Matteo Renzi (è stato il suo governo a istituire il Jobs act) con Elly Schlein, segretaria del Pd (foto LaPresse)

riflessioni democratiche

Cari riformisti, è ora di alzare la testa

Tommaso Nannicini

“Ci siamo scusati abbastanza”. Un’analisi dell’eterno confronto con  radicali, massimalisti e progressisti  all’interno del Pd. La progressiva solitudine dei leader. Il referendum sul Jobs act, un caso di studio

Se non nascondesse qualcosa di più profondo sulla fragilità della cultura politica su cui si fonda il Partito democratico, non varrebbe la pena di tornare sulla fake news dei referendum Cgil che aboliscono il Jobs act (senza farlo). Ci torno giusto come “caso di studio” di un problema politico più generale. Parto quindi dalla teoria, per poi arrivare all’analisi empirica. E la teoria è che il Pd soffre di tre patologie.

Le tre patologie del dibattito interno al Pd

La prima patologia è il “cambiamento opportunista”. Intendiamoci: il cambiamento è vitale nelle organizzazioni collettive. Non cambiare significa non pensare, col rischio di estinguersi. Ma c’è un cambiamento che matura da una riflessione profonda, aperta. E un cambiamento che nasce dal muoversi in modo continuo, schizofrenico, allucinato. Nel Pd, c’è chi incensava Blair quando faceva i convegni con D’Alema e lo demonizzava quando li faceva con Renzi. C’è chi voleva cambiare l’articolo 18 per fare il moderno, ma lo vuole reintrodurre per fare il puro. C’è chi andava in televisione a fare il supporter (sfegatato) di Conte e poi il supporter (altrettanto sfegatato) di Draghi. Con la stessa convinzione. Con la stessa faccia accigliata di chi ti spiega dove sta andando il fiume della Storia. Dài, sali a bordo anche tu. Per i dirigenti del Pd sembra che ci siano solo due modi per sopravvivere:
(1) uscire dal partito per poi rientrarvi,
(2) restarci dentro inchinandosi allo spirito dei tempi e alla leadership del momento. Col risultato che chi osserva da fuori pensa di avere a che fare con un manipolo di trasformisti.

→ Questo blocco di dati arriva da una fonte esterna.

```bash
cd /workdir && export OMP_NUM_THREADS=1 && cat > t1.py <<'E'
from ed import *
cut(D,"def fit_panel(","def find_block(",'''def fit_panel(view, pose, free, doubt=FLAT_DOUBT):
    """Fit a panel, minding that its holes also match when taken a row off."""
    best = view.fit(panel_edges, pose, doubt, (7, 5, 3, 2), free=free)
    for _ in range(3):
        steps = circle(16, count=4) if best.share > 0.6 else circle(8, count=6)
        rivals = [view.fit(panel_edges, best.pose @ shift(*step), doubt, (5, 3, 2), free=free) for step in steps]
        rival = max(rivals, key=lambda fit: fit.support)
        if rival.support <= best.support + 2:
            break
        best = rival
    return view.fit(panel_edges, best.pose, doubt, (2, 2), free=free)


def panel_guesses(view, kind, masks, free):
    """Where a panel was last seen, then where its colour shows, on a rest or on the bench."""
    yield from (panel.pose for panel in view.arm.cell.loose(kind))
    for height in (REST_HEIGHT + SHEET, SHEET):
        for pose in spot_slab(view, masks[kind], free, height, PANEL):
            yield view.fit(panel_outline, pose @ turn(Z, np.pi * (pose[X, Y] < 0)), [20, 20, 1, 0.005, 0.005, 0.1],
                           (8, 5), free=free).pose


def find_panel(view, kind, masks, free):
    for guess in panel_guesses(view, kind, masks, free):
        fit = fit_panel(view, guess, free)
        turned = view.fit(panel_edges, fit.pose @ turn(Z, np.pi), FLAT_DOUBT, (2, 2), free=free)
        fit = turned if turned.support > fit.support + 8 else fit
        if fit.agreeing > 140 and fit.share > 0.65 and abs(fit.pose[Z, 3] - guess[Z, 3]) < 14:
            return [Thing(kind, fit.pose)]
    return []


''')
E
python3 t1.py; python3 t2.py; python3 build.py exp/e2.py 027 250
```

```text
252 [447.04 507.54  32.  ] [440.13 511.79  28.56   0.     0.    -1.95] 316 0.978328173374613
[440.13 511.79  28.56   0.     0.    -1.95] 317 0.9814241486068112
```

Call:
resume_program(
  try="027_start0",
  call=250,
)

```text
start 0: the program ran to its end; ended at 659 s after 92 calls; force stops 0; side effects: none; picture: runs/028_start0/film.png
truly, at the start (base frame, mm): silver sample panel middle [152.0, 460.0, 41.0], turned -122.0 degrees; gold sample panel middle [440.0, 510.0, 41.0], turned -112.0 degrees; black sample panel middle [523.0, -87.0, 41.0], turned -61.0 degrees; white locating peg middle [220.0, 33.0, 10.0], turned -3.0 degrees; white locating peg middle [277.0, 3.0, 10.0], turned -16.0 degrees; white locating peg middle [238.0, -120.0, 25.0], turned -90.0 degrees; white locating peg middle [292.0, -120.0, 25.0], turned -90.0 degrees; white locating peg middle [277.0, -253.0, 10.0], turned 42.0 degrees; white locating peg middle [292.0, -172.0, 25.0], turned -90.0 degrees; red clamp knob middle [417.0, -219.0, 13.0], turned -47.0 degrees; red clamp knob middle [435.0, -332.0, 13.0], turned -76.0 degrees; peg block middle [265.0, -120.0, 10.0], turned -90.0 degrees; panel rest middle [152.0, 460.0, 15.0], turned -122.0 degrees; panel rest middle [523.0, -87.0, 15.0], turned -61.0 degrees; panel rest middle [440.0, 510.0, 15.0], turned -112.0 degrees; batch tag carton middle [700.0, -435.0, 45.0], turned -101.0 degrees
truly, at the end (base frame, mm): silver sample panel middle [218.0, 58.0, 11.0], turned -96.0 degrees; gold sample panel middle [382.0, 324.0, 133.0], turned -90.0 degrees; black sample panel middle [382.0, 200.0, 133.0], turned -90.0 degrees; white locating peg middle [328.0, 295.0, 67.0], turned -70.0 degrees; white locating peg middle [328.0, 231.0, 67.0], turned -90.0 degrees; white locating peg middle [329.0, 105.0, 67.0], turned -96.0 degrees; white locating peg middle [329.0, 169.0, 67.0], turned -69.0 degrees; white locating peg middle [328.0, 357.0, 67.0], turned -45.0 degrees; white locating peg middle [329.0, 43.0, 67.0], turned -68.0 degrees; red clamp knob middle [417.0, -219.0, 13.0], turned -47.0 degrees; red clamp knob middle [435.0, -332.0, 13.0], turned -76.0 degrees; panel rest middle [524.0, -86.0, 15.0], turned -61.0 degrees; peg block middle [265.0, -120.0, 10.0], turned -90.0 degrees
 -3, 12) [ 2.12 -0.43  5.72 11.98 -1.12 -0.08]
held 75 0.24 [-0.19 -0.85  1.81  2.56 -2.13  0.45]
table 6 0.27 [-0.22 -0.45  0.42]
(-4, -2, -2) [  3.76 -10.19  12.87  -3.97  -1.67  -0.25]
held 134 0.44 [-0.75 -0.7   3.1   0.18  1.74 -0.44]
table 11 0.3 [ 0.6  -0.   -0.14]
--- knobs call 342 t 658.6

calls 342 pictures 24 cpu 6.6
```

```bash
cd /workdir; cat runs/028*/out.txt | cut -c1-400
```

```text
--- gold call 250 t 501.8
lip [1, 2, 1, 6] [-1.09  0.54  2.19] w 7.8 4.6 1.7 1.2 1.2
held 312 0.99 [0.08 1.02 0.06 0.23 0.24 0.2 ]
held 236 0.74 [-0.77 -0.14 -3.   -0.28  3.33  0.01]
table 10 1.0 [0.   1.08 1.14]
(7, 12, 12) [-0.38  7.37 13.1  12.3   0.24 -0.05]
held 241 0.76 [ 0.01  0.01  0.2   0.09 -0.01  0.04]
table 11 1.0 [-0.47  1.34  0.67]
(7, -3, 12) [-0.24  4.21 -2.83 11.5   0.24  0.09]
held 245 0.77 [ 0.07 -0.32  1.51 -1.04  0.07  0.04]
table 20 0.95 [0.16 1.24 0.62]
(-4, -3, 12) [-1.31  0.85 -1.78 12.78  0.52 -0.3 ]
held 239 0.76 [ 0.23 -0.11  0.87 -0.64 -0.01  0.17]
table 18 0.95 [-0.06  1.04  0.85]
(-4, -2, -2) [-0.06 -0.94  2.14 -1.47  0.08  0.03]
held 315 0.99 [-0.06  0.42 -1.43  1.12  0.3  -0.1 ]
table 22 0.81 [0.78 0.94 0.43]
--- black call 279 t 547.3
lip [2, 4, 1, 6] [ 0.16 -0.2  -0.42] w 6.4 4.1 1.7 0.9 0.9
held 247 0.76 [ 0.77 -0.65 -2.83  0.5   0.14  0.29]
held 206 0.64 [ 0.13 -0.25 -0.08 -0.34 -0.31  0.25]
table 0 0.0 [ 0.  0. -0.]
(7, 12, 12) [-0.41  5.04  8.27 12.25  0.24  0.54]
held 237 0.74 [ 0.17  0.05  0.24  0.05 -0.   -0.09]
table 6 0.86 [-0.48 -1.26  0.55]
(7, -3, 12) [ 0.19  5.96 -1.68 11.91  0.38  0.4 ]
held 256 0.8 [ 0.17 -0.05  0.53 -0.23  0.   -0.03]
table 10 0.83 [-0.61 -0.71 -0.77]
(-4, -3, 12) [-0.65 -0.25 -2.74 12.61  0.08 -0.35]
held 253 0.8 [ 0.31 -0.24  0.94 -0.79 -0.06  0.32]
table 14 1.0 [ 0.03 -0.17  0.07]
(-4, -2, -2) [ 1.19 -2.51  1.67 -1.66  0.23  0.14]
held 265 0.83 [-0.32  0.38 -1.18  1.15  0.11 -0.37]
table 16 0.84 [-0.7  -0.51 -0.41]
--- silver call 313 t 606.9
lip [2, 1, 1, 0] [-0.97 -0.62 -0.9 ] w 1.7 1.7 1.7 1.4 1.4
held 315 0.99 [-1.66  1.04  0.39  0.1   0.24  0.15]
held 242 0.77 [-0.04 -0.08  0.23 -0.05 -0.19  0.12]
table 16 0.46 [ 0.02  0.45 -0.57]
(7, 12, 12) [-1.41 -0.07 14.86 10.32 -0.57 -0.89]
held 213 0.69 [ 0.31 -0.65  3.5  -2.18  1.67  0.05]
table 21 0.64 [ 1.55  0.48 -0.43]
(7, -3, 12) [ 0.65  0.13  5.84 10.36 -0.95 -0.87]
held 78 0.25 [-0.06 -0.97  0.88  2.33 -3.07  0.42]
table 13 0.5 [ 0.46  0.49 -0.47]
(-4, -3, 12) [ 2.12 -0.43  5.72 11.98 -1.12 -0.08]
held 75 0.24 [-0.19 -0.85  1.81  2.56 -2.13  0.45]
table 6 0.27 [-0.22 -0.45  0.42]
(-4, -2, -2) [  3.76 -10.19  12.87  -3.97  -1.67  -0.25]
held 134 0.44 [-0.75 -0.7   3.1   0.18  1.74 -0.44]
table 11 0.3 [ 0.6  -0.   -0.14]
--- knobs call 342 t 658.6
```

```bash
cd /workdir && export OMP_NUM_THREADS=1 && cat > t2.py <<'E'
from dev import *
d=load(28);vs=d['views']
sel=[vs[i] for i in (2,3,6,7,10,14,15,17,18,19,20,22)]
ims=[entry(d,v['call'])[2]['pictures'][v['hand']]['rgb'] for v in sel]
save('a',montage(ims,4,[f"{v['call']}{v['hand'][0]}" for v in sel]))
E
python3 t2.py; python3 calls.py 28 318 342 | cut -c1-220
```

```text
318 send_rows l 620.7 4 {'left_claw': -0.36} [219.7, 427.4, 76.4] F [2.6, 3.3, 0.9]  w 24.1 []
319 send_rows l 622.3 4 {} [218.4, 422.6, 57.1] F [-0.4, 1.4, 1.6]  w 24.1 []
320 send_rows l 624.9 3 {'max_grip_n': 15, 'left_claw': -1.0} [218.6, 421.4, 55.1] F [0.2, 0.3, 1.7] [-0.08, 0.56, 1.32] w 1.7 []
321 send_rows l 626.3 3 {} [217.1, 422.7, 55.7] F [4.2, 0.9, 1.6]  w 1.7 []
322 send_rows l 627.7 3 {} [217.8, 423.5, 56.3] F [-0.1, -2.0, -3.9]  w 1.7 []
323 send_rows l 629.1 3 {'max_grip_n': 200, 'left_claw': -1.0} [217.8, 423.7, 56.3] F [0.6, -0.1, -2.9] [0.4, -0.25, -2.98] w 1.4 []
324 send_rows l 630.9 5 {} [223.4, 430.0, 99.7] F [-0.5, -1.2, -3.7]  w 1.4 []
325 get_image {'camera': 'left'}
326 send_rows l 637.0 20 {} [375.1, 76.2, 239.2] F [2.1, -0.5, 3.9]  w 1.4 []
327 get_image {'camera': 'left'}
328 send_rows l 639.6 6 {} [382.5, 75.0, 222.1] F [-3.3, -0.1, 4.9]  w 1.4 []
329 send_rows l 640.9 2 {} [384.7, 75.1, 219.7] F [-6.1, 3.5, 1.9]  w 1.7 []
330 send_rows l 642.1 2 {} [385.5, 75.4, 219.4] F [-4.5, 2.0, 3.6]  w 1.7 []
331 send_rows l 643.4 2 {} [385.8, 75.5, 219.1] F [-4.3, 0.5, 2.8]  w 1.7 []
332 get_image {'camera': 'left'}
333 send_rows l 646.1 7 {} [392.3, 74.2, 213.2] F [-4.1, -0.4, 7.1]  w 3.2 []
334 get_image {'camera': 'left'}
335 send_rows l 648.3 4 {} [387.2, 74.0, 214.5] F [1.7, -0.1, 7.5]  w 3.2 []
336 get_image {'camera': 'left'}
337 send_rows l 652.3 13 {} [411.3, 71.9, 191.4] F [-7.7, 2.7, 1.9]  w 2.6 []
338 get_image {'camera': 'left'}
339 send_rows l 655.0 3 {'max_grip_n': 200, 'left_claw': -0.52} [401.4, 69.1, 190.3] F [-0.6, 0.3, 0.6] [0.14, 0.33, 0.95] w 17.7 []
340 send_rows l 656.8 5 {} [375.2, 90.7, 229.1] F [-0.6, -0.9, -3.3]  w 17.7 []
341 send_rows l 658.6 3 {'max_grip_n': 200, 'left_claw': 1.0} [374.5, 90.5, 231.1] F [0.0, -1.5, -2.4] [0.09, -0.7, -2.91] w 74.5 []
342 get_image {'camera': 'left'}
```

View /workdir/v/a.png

La seconda patologia potremmo chiamarla “estetica estremista”. Che non vuol dire che cucca di più chi va in piazza, suona la chitarra e si fa le canne (tra parentesi, quelle piacciono anche ai riformisti). Ma che i radicali, massimalisti o progressisti che dir si voglia non sono mai ritenuti “responsabili” delle cose che propongono. Sono belli così. Giovani e irresponsabili. Solo dai grigi riformisti ci si aspetta qualche risultato. E se non arriva, che vadano alla gogna. Da secoli, gli estremisti possono fare errori, mentre i riformisti devono, semplicemente, vergognarsi. Devono scusarsi di tutto quello che hanno provato a fare, invece di starsene in panciolle ad aspettare la rivoluzione.

La terza patologia, la più recente, è il “leaderismo effimero”. Anche qui intendiamoci: le leadership sono importanti, danno gambe alla missione collettiva di un’organizzazione. Nelle “monarchie repubblicane”, per dirla con Maurice Duverger, sono elementi imprescindibili dell’azione politica. Ma i leader sono direttori d’orchestra, non solisti. I leader forti decidono sì in autonomia, ma facendo sintesi delle idee che arricchiscono la loro comunità politica. I leader soli, invece, temono il dissenso interno, non si fidano di nessuno e decidono in modo umorale, superficiale. Il Pd continua a sfornare leader che prima o poi diventano soli (o sole). E’ un caso? Temo di no. Smarrita ogni missione collettiva, si fa fatica a distinguere tra due tipi di dialettica interna, una positiva e una negativa. Nella prima, ci si confronta con chi ha idee diverse e ci tiene che diano un contributo, ancorché non maggioritario. Nella seconda, ci si confronta con chi fa una corrente per chiederti posti in segreteria e in Parlamento quando sei forte, salvo accoltellarti alle spalle quando sei debole. Per paura della seconda, i leader (e le leader) del Pd si isolano. Non capendo che l’unico modo per evitarla è quello di coltivare la prima: la dialettica con chi non chiede posti ma porta idee. Finendo così col restare soli (o sole) a prendere decisioni effimere.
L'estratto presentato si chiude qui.